August Wilson's final play, 'Radio Golf,' is a story about immigration. Immigration, to most of us here, is usually defined as a group of people who have left their native country and made a new home in America.

Then there is the movement of people from one part of a country to another that is also referred to as a kind of immigration, such as the relocation of African-Americans from the South after the Civil War to the North. Wilson, however, addresses a third kind of immigration: the movement of the poor from ghettos into the white middle class.

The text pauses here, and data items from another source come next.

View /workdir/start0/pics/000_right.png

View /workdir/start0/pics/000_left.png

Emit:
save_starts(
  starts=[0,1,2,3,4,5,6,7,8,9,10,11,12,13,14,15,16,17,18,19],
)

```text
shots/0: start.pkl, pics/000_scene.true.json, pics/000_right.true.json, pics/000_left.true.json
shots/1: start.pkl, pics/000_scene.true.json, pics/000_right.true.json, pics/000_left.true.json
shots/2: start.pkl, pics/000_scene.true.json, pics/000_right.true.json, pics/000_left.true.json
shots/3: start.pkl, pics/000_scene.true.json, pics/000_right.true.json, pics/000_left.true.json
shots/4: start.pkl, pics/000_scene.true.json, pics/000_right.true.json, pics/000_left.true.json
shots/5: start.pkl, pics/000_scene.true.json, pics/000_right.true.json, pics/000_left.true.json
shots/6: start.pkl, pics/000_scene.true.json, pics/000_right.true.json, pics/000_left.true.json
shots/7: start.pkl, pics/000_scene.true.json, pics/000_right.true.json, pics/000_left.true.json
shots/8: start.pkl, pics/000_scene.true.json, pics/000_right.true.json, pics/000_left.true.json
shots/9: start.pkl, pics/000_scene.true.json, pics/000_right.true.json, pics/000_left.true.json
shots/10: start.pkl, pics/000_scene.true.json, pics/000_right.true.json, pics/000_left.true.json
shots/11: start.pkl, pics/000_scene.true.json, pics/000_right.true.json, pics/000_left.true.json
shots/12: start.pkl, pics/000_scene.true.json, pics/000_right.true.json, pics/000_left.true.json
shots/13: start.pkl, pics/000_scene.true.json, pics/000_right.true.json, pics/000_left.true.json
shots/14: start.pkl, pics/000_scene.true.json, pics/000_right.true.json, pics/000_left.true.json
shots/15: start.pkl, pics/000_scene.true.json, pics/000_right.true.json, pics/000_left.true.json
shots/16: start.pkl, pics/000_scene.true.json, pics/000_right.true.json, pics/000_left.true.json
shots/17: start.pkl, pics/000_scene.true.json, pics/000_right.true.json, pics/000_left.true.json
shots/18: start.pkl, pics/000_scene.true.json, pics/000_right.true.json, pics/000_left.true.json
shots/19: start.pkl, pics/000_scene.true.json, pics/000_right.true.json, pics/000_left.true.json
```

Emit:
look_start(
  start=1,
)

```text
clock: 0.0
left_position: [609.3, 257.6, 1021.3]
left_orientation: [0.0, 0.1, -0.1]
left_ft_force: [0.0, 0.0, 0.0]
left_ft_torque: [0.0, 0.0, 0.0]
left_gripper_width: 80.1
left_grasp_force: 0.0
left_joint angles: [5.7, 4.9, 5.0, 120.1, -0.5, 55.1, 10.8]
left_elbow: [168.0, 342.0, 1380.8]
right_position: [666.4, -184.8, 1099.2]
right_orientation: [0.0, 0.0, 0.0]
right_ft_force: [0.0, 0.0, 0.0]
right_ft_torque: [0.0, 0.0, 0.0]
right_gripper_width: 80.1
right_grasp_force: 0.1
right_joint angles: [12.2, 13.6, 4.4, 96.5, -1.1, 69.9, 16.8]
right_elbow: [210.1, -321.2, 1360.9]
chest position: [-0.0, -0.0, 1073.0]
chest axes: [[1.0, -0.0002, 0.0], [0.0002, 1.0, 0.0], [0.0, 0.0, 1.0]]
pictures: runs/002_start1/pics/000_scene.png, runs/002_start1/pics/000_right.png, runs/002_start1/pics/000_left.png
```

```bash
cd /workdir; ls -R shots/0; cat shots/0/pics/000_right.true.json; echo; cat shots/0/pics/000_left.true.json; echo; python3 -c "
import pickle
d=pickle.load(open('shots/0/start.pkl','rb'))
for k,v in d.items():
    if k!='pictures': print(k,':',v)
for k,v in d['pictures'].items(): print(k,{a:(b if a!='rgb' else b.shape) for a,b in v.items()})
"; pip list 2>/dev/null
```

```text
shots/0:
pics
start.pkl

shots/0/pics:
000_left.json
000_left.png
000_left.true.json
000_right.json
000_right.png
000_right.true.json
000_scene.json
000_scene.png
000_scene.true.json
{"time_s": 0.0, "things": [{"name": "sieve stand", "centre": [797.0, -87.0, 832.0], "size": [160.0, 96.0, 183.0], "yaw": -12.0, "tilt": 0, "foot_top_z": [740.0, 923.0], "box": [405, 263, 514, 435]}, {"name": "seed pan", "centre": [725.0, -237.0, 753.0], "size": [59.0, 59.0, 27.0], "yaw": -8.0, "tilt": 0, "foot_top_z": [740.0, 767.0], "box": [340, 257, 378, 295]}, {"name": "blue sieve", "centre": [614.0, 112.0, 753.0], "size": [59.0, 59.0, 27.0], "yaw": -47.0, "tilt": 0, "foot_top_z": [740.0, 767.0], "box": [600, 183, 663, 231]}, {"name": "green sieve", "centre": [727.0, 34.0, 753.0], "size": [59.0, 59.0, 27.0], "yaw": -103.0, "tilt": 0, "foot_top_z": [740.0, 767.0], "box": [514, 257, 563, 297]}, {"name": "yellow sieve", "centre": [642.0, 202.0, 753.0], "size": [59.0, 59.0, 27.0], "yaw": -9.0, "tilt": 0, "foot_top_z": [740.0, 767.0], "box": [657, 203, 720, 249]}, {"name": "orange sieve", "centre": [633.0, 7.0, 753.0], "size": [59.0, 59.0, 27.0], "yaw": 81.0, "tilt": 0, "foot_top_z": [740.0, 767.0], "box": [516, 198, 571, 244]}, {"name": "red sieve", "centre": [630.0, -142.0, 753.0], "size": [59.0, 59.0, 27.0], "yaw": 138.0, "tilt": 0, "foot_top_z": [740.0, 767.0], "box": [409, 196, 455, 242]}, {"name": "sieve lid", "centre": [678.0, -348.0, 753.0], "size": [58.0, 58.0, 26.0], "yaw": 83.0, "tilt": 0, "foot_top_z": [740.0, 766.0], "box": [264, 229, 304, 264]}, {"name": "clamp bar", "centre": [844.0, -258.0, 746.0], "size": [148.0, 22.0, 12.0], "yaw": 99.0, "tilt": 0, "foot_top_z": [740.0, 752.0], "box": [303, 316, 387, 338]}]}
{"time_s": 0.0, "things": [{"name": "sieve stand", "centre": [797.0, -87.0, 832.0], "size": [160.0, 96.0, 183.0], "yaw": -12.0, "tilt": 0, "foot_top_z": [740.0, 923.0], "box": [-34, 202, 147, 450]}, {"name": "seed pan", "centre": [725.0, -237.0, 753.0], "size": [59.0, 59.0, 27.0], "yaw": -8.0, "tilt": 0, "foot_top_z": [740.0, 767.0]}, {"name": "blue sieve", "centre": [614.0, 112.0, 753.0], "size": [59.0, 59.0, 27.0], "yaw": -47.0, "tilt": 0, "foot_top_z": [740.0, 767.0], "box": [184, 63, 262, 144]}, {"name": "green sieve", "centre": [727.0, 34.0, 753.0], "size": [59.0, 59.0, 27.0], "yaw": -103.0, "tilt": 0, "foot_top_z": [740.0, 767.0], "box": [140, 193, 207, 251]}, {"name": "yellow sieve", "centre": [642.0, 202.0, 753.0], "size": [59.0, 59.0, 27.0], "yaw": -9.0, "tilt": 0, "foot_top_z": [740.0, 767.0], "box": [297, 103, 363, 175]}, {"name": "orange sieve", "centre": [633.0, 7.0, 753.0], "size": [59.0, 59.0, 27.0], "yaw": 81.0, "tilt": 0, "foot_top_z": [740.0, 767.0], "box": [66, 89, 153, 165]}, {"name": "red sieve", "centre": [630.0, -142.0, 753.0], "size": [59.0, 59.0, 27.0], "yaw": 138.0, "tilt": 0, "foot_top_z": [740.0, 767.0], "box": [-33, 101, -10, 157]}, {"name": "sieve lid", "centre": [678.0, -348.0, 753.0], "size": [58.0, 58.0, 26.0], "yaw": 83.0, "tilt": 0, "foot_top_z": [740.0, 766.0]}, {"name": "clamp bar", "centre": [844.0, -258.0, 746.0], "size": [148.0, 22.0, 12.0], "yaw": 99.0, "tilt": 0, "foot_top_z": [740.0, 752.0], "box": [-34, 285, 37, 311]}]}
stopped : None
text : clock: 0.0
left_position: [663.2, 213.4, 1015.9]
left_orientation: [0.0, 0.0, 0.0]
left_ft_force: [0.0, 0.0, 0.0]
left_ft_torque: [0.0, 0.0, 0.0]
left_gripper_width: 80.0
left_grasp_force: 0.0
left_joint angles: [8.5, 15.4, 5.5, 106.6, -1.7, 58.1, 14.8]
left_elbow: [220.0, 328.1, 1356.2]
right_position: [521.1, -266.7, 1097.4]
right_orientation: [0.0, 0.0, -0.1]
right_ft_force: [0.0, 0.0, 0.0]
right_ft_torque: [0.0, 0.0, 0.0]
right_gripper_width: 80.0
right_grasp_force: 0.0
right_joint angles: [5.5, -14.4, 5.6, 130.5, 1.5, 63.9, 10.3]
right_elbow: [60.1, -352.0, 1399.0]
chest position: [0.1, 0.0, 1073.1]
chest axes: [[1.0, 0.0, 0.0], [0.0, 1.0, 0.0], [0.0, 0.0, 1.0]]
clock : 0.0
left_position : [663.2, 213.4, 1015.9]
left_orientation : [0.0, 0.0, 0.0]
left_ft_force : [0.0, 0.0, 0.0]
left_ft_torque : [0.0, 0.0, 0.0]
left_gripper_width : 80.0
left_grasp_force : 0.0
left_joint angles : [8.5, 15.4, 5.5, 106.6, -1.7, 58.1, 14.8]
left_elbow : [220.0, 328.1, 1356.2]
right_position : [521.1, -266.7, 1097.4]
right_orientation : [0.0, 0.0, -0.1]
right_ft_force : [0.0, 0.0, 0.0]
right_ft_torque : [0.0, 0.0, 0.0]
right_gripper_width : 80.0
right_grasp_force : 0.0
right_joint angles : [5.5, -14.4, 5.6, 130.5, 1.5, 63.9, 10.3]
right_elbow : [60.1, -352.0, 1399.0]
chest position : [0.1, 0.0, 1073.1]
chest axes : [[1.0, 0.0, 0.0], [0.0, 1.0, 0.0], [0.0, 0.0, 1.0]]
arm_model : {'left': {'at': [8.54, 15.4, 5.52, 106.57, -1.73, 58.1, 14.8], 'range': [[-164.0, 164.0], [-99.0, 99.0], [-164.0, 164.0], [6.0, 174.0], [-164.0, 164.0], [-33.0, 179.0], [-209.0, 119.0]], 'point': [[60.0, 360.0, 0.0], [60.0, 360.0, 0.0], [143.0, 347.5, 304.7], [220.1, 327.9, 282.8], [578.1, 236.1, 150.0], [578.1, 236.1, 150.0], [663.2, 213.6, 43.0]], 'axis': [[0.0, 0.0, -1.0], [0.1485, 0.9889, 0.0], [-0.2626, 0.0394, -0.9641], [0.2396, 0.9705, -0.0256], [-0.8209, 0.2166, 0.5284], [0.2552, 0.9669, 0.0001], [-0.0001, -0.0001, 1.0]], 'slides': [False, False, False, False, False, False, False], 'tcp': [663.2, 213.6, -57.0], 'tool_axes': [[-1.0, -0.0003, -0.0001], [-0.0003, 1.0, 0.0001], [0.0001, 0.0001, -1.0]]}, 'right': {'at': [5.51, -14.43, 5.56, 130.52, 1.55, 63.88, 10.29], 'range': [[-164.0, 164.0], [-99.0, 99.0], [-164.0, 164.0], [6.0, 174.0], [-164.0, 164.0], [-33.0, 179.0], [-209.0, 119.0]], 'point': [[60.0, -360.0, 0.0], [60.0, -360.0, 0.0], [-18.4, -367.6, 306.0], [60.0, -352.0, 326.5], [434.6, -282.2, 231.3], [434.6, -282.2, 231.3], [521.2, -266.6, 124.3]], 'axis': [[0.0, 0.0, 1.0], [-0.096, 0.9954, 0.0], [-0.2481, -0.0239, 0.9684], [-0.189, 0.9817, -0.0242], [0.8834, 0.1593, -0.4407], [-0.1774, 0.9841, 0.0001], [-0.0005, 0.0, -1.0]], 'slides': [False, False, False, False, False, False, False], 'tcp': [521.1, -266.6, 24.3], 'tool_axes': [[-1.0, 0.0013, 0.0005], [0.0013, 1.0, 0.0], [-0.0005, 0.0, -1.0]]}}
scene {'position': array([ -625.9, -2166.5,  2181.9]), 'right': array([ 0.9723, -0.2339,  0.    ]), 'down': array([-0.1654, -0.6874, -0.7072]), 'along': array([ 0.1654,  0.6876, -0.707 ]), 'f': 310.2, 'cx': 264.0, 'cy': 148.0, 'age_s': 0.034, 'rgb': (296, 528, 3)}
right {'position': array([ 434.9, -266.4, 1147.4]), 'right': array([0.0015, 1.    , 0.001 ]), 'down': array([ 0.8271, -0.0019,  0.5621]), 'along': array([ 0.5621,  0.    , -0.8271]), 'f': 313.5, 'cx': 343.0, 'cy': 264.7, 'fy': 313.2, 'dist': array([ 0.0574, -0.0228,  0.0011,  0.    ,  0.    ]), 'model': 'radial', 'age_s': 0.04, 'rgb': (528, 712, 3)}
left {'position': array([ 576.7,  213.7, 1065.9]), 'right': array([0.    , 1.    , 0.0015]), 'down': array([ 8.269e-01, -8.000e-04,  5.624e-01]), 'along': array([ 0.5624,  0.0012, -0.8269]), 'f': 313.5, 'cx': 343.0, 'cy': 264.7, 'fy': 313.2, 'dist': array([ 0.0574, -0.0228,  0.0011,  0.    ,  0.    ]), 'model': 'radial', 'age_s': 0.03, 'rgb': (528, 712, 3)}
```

Roosevelt Hicks is just such an immigrant, and though he knows that many other blacks consider him an Uncle Tom, and white people use him as a front for business ventures, he doesn't care: bank vice president, golf at the country club, owner of a Lexus. Life is good.

Roosevelt is a character making his way in 'Radio Golf,' and it is explosive. In the nine plays that preceded this one, chronicling the black experience in America from 1900 to the 1990s, racism has always been a subtext. This is the first one, however, in which Wilson has tackled the black-white issue head-on and written an in-your-face play.

Roosevelt's partner, the upwardly mobile Harmond Wilks -- a Barack Obama type -- played handsomely by the incomparable Harry Lennix, is running as the first black candidate for mayor of Pittsburgh, and his path for the future is crystal clear; that is, till the past knocks on the door of Bedford Hills Redevelopment office.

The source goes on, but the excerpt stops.